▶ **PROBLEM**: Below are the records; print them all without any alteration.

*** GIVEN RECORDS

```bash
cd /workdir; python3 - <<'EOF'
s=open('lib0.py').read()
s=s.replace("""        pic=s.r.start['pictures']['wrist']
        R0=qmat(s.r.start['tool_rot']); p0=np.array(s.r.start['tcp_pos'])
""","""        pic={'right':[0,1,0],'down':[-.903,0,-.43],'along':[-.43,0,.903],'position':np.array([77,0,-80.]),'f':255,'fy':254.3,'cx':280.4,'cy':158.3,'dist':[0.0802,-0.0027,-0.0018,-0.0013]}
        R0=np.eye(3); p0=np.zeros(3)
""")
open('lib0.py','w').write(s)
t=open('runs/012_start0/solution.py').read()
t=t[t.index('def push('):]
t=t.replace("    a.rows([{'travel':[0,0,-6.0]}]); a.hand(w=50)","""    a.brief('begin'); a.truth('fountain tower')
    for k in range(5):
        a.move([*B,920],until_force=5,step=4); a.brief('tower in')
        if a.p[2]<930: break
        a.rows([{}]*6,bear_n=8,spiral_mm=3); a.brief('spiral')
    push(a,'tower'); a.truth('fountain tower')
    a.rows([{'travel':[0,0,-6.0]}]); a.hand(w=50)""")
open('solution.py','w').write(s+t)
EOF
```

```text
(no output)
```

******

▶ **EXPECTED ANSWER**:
```bash
cd /workdir; python3 - <<'EOF'
s=open('lib0.py').read()
s=s.replace("""        pic=s.r.start['pictures']['wrist']
        R0=qmat(s.r.start['tool_rot']); p0=np.array(s.r.start['tcp_pos'])
""","""        pic={'right':[0,1,0],'down':[-.903,0,-.43],'along':[-.43,0,.903],'position':np.array([77,0,-80.]),'f':255,'fy':254.3,'cx':280.4,'cy':158.3,'dist':[0.0802,-0.0027,-0.0018,-0.0013]}
        R0=np.eye(3); p0=np.zeros(3)
""")
open('lib0.py','w').write(s)
t=open('runs/012_start0/solution.py').read()
t=t[t.index('def push('):]
t=t.replace("    a.rows([{'travel':[0,0,-6.0]}]); a.hand(w=50)","""    a.brief('begin'); a.truth('fountain tower')
    for k in range(5):
        a.move([*B,920],until_force=5,step=4); a.brief('tower in')
        if a.p[2]<930: break
        a.rows([{}]*6,bear_n=8,spiral_mm=3); a.brief('spiral')
    push(a,'tower'); a.truth('fountain tower')
    a.rows([{'travel':[0,0,-6.0]}]); a.hand(w=50)""")
open('solution.py','w').write(s+t)
EOF
```

```text
(no output)
```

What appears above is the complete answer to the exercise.